Isis and the Taliban are Brutally Carving up Modern
Afghanistan
I have long nursed the suspicion that Taliban units,
Isis and government militias are not fighting about
religion or government at all, more about mafia
power
By Robert Fisk
February 15, 2016 "Information
Clearing House"
-
"The
Independent" -
If anyone wants to understand the shame of
Afghanistan - the yearly cull of civilians, the
beheadings, the execution by single shots, the
kidnapping of women - they have only to read the
shocking UN report just published in Kabul. It is
laced with fearful eyewitness descriptions of
brutality. Isis features in its 87 pages with its
usual depravity (in Afghanistan, of course, not in
Iraq or Syria) and the report’s statistics show
clearly that, last year, there were more civilians
killed or wounded in the country than in any year
since 2009.
In
2015 alone, 3,545 civilians were killed and 7,457
injured. Since 2009, the total civilian dead – not
soldiers, militiamen or Taliban – comes to 21,323
dead. And this, remember, is the graveyard of
empires into which we blithely trod after 9/11 on
the basis that we would not “forget” Afghanistan
again. We would see it through to the end. The
Taliban, in the words of a Canadian commander, were
“scumbags”. Our soldiers would not die in vain. And
it has come to this.
The United
Nations Assistance Mission in Afghanistan (UNAMA) is
a very professional institution. It has rigourously
examined eyewitness testament and its just-published
report contains harrowing quotations from victims of
the country’s war. In total, 62 per cent of civilian
deaths and injuries were caused by “anti-government
elements” and 17 per cent by “pro-government forces”
– 14 per cent of these by the US-trained Afghan
“national security forces”. But for reality, take
this quotation from the father of a man killed by
Afghan army shelling in Wardak province:
“It was
around 8am, and we had finished breakfast at home
when I heard an explosion. When I looked out of the
window, I saw a man running towards the mosque. My
young son called to me and said that my other son
had been close to the mosque earlier... When I
arrived, I saw one injured person and many bodies.
Then I found my son. He was in the final moments
of his life…I could not even touch his body or move
him. The explosion killed eight people,,, Can you
imagine how difficult it is when your son is lying
in his own blood and you are crying for him?”
Or this
from the witness of an Afghan national army attack
in Badghis province: “We were having lunch in our
tent near the pistachio forest. We heard a
helicopter overhead so I went outside to watch it.

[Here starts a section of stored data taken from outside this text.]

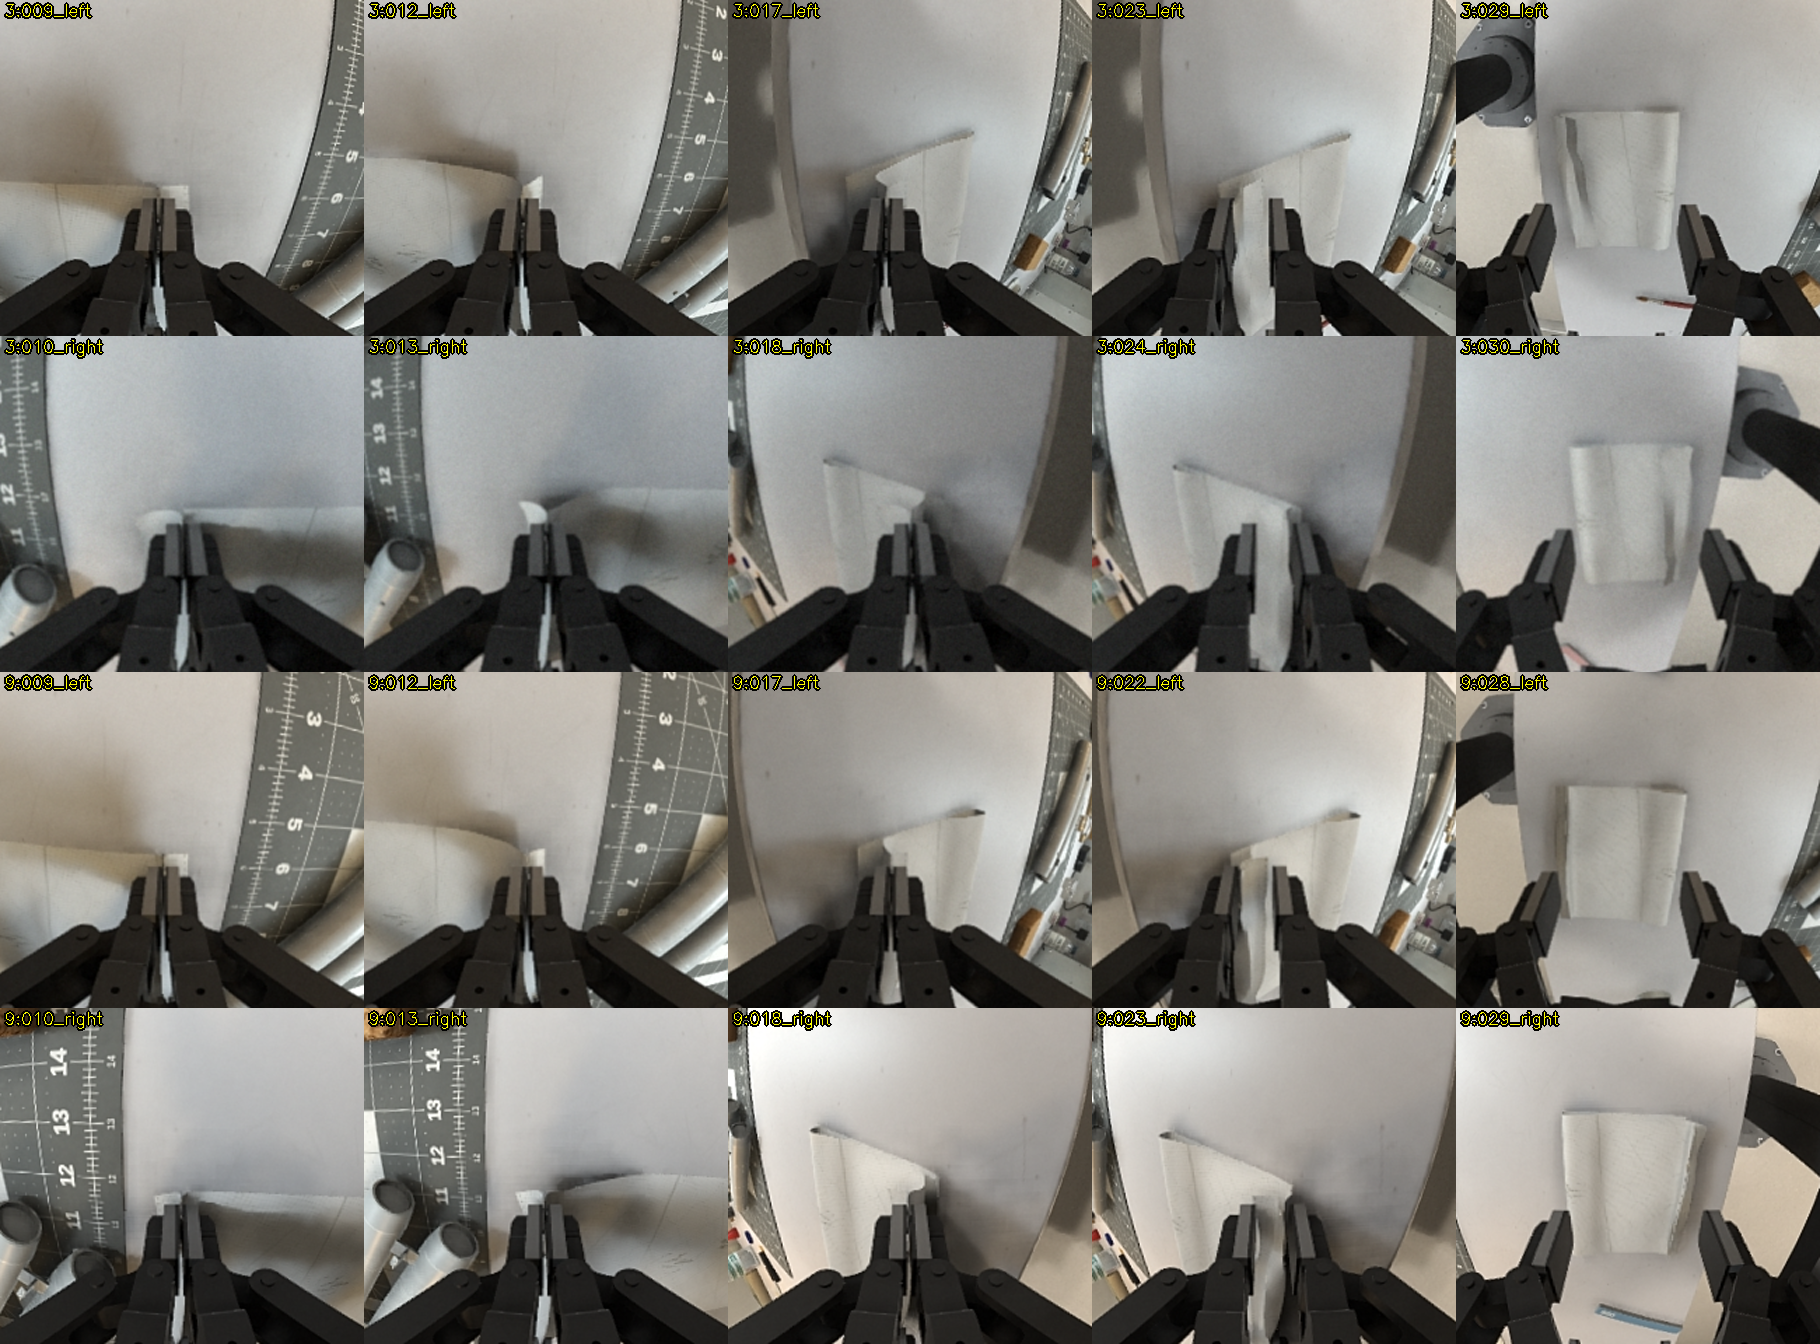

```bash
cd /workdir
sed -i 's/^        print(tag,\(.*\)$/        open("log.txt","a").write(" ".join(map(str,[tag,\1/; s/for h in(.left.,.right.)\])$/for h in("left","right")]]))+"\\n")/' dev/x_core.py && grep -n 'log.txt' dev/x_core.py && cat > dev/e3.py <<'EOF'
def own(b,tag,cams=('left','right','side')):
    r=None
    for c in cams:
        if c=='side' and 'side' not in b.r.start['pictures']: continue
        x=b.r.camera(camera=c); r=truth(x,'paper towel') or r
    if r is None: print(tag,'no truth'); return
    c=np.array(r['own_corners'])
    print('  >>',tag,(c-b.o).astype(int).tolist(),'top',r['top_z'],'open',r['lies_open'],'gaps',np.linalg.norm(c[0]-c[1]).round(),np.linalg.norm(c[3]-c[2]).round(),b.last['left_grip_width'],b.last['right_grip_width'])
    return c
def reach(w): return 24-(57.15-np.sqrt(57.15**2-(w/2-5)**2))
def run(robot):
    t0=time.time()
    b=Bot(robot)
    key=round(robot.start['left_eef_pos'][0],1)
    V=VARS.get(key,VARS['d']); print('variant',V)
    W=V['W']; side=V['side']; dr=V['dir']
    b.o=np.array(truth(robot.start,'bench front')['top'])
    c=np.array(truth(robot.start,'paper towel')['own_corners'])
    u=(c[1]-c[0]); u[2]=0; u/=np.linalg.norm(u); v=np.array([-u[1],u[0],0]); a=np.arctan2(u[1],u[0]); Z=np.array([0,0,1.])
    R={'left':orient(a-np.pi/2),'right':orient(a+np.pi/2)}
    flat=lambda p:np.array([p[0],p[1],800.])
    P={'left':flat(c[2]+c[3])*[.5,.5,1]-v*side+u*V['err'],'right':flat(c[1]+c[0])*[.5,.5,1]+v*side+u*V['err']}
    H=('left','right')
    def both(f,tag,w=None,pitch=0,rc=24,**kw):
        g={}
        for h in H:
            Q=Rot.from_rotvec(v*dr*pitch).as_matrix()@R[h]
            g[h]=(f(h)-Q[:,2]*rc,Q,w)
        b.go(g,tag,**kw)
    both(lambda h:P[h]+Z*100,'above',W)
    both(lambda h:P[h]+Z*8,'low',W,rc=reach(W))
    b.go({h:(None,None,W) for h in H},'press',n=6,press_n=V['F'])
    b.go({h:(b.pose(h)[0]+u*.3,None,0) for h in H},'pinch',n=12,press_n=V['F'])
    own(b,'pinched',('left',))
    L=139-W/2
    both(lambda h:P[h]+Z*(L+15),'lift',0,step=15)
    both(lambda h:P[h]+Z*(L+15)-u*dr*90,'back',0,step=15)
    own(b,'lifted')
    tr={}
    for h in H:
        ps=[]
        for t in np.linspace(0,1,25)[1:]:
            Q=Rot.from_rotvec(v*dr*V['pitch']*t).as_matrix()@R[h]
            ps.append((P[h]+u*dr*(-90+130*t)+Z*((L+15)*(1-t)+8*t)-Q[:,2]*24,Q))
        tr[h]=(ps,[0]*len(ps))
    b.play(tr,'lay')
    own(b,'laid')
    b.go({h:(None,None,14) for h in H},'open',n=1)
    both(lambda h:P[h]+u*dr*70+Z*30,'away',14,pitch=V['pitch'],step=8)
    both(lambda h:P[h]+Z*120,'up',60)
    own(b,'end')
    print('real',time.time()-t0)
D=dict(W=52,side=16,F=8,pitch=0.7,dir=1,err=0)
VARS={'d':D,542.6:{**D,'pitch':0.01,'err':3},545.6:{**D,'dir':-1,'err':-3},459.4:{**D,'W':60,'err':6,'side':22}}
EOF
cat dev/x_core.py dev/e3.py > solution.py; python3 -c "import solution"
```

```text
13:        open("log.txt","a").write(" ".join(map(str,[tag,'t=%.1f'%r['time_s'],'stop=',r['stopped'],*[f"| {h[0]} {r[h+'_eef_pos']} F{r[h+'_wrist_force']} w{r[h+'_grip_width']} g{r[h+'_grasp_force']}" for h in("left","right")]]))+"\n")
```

Suddenly, the helicopter started firing rockets...
and one hit my family’s tent. I ran over to the tent
and saw that the rocket killed my wife and injured
my two brothers and my sister.”
Or this
from the witness to a Taliban execution of an
engineer who was working for the government: “Two
Taliban tightened the bindings on the engineer’s
hands. The Taliban commander ordered the execution
of the engineer. Without any hesitation, the two
Taliban beheaded the engineer in front of me. The
commander instructed a Taliban member to record that
he had imposed the punishment for supporting the
government. He wrote it down and [the] Taliban
posted the paper on the engineer’s body.”
Or this
infinitely sad brother of a civilian killed in
crossfire in Kunduz: “He called my mobile and said
‘Hey brother...I was shot in my stomach... I don’t
know who shot me... My injuries are serious... I can
see pieces of my own intestines on my motorcycle’,
After that the line went dead. The next day I saw
his dead body and his motorcycle on TV. His body
remained in the streets for three days until my
relatives could recover it and bury him…”
And here is
a woman wounded in a suicide attack in Kabul city:
“After I had fed my baby and put him back to sleep,
I took a sip of water and returned to bed. There was
a huge explosion and our roof began to collapse. I
saw the roof falling on me and I lost consciousness.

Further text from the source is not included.